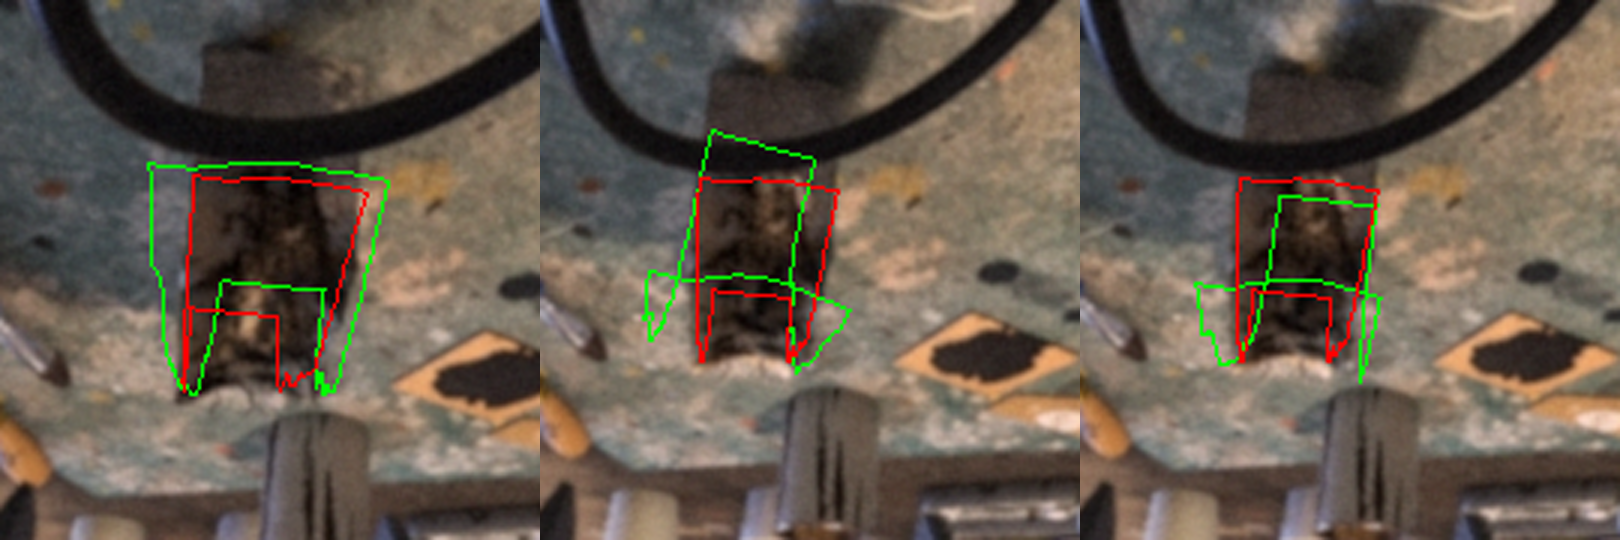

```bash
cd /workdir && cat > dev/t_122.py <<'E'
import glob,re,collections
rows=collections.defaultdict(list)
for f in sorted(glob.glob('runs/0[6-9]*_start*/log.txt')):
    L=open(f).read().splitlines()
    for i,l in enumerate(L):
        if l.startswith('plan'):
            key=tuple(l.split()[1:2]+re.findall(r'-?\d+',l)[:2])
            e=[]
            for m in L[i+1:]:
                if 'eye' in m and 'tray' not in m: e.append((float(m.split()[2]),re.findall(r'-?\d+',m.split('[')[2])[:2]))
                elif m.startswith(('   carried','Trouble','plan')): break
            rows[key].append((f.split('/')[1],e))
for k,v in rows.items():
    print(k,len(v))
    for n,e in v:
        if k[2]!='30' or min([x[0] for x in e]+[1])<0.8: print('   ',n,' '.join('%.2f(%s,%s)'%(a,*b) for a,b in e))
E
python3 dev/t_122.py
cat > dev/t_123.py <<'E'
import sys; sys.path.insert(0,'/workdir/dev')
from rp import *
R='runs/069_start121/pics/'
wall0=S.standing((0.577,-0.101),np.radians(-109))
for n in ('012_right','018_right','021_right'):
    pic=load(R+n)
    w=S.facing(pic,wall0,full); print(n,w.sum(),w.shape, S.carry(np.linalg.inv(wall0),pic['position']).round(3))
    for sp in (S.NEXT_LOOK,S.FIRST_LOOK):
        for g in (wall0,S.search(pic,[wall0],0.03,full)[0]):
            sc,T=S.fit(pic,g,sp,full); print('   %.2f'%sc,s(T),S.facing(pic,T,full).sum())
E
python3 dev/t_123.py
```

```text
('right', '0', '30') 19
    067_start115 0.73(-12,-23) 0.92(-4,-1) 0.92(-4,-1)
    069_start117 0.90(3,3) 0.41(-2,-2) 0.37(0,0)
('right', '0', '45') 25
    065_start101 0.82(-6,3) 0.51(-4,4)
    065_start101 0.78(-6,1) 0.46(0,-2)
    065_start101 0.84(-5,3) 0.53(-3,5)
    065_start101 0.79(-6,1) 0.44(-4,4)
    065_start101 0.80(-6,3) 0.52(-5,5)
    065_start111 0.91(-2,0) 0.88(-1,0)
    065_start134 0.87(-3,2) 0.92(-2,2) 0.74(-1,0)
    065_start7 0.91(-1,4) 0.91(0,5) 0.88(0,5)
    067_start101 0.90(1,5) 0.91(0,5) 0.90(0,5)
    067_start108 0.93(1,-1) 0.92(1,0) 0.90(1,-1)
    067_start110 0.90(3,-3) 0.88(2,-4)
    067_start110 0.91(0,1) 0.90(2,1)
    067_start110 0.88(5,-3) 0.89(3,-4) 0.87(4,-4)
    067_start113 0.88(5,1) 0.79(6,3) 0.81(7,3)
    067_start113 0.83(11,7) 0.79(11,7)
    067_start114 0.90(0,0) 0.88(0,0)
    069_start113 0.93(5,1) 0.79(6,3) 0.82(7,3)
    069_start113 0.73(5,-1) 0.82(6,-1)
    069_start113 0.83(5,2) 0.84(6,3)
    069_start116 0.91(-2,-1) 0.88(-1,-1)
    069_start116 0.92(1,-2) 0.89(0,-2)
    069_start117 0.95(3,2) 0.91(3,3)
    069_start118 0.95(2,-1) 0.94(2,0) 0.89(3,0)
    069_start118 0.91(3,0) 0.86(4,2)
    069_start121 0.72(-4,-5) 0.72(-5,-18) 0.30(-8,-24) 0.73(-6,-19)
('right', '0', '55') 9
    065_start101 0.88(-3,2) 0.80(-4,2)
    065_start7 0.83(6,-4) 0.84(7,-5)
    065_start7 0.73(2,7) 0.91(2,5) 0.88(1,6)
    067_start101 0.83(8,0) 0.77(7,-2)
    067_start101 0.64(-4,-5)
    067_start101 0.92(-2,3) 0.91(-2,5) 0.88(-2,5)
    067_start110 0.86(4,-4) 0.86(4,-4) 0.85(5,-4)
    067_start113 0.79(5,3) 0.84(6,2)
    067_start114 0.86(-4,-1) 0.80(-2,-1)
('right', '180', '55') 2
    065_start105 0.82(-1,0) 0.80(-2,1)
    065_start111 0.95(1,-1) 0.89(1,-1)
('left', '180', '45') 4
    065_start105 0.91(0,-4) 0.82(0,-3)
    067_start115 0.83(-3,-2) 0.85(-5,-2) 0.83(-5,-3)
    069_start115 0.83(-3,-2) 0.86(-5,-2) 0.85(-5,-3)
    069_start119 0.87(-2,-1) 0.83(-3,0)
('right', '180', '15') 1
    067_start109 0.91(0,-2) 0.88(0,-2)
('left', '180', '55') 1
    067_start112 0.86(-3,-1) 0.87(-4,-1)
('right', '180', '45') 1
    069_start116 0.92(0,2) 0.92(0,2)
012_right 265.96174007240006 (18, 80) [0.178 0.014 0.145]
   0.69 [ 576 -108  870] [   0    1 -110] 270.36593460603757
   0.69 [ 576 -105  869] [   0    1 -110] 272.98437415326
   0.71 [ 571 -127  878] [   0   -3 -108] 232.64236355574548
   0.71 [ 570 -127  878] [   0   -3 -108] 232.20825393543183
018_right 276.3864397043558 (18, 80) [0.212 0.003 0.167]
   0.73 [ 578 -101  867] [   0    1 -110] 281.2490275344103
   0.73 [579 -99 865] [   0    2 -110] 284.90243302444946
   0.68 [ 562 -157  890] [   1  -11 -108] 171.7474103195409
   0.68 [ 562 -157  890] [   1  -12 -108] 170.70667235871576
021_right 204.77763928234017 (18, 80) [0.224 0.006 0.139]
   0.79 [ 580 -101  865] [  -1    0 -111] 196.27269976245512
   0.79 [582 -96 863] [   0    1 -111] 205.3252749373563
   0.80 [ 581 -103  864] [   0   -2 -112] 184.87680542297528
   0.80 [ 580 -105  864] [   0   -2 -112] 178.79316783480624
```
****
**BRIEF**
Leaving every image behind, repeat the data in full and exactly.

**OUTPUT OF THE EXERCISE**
```bash
cd /workdir && cat > dev/t_122.py <<'E'
import glob,re,collections
rows=collections.defaultdict(list)
for f in sorted(glob.glob('runs/0[6-9]*_start*/log.txt')):
    L=open(f).read().splitlines()
    for i,l in enumerate(L):
        if l.startswith('plan'):
            key=tuple(l.split()[1:2]+re.findall(r'-?\d+',l)[:2])
            e=[]
            for m in L[i+1:]:
                if 'eye' in m and 'tray' not in m: e.append((float(m.split()[2]),re.findall(r'-?\d+',m.split('[')[2])[:2]))
                elif m.startswith(('   carried','Trouble','plan')): break
            rows[key].append((f.split('/')[1],e))
for k,v in rows.items():
    print(k,len(v))
    for n,e in v:
        if k[2]!='30' or min([x[0] for x in e]+[1])<0.8: print('   ',n,' '.join('%.2f(%s,%s)'%(a,*b) for a,b in e))
E
python3 dev/t_122.py
cat > dev/t_123.py <<'E'
import sys; sys.path.insert(0,'/workdir/dev')
from rp import *
R='runs/069_start121/pics/'
wall0=S.standing((0.577,-0.101),np.radians(-109))
for n in ('012_right','018_right','021_right'):
    pic=load(R+n)
    w=S.facing(pic,wall0,full); print(n,w.sum(),w.shape, S.carry(np.linalg.inv(wall0),pic['position']).round(3))
    for sp in (S.NEXT_LOOK,S.FIRST_LOOK):
        for g in (wall0,S.search(pic,[wall0],0.03,full)[0]):
            sc,T=S.fit(pic,g,sp,full); print('   %.2f'%sc,s(T),S.facing(pic,T,full).sum())
E
python3 dev/t_123.py
```

```text
('right', '0', '30') 19
    067_start115 0.73(-12,-23) 0.92(-4,-1) 0.92(-4,-1)
    069_start117 0.90(3,3) 0.41(-2,-2) 0.37(0,0)
('right', '0', '45') 25
    065_start101 0.82(-6,3) 0.51(-4,4)
    065_start101 0.78(-6,1) 0.46(0,-2)
    065_start101 0.84(-5,3) 0.53(-3,5)
    065_start101 0.79(-6,1) 0.44(-4,4)
    065_start101 0.80(-6,3) 0.52(-5,5)
    065_start111 0.91(-2,0) 0.88(-1,0)
    065_start134 0.87(-3,2) 0.92(-2,2) 0.74(-1,0)
    065_start7 0.91(-1,4) 0.91(0,5) 0.88(0,5)
    067_start101 0.90(1,5) 0.91(0,5) 0.90(0,5)
    067_start108 0.93(1,-1) 0.92(1,0) 0.90(1,-1)
    067_start110 0.90(3,-3) 0.88(2,-4)
    067_start110 0.91(0,1) 0.90(2,1)
    067_start110 0.88(5,-3) 0.89(3,-4) 0.87(4,-4)
    067_start113 0.88(5,1) 0.79(6,3) 0.81(7,3)
    067_start113 0.83(11,7) 0.79(11,7)
    067_start114 0.90(0,0) 0.88(0,0)
    069_start113 0.93(5,1) 0.79(6,3) 0.82(7,3)
    069_start113 0.73(5,-1) 0.82(6,-1)
    069_start113 0.83(5,2) 0.84(6,3)
    069_start116 0.91(-2,-1) 0.88(-1,-1)
    069_start116 0.92(1,-2) 0.89(0,-2)
    069_start117 0.95(3,2) 0.91(3,3)
    069_start118 0.95(2,-1) 0.94(2,0) 0.89(3,0)
    069_start118 0.91(3,0) 0.86(4,2)
    069_start121 0.72(-4,-5) 0.72(-5,-18) 0.30(-8,-24) 0.73(-6,-19)
('right', '0', '55') 9
    065_start101 0.88(-3,2) 0.80(-4,2)
    065_start7 0.83(6,-4) 0.84(7,-5)
    065_start7 0.73(2,7) 0.91(2,5) 0.88(1,6)
    067_start101 0.83(8,0) 0.77(7,-2)
    067_start101 0.64(-4,-5)
    067_start101 0.92(-2,3) 0.91(-2,5) 0.88(-2,5)
    067_start110 0.86(4,-4) 0.86(4,-4) 0.85(5,-4)
    067_start113 0.79(5,3) 0.84(6,2)
    067_start114 0.86(-4,-1) 0.80(-2,-1)
('right', '180', '55') 2
    065_start105 0.82(-1,0) 0.80(-2,1)
    065_start111 0.95(1,-1) 0.89(1,-1)
('left', '180', '45') 4
    065_start105 0.91(0,-4) 0.82(0,-3)
    067_start115 0.83(-3,-2) 0.85(-5,-2) 0.83(-5,-3)
    069_start115 0.83(-3,-2) 0.86(-5,-2) 0.85(-5,-3)
    069_start119 0.87(-2,-1) 0.83(-3,0)
('right', '180', '15') 1
    067_start109 0.91(0,-2) 0.88(0,-2)
('left', '180', '55') 1
    067_start112 0.86(-3,-1) 0.87(-4,-1)
('right', '180', '45') 1
    069_start116 0.92(0,2) 0.92(0,2)
012_right 265.96174007240006 (18, 80) [0.178 0.014 0.145]
   0.69 [ 576 -108  870] [   0    1 -110] 270.36593460603757
   0.69 [ 576 -105  869] [   0    1 -110] 272.98437415326
   0.71 [ 571 -127  878] [   0   -3 -108] 232.64236355574548
   0.71 [ 570 -127  878] [   0   -3 -108] 232.20825393543183
018_right 276.3864397043558 (18, 80) [0.212 0.003 0.167]
   0.73 [ 578 -101  867] [   0    1 -110] 281.2490275344103
   0.73 [579 -99 865] [   0    2 -110] 284.90243302444946
   0.68 [ 562 -157  890] [   1  -11 -108] 171.7474103195409
   0.68 [ 562 -157  890] [   1  -12 -108] 170.70667235871576
021_right 204.77763928234017 (18, 80) [0.224 0.006 0.139]
   0.79 [ 580 -101  865] [  -1    0 -111] 196.27269976245512
   0.79 [582 -96 863] [   0    1 -111] 205.3252749373563
   0.80 [ 581 -103  864] [   0   -2 -112] 184.87680542297528
   0.80 [ 580 -105  864] [   0   -2 -112] 178.79316783480624
```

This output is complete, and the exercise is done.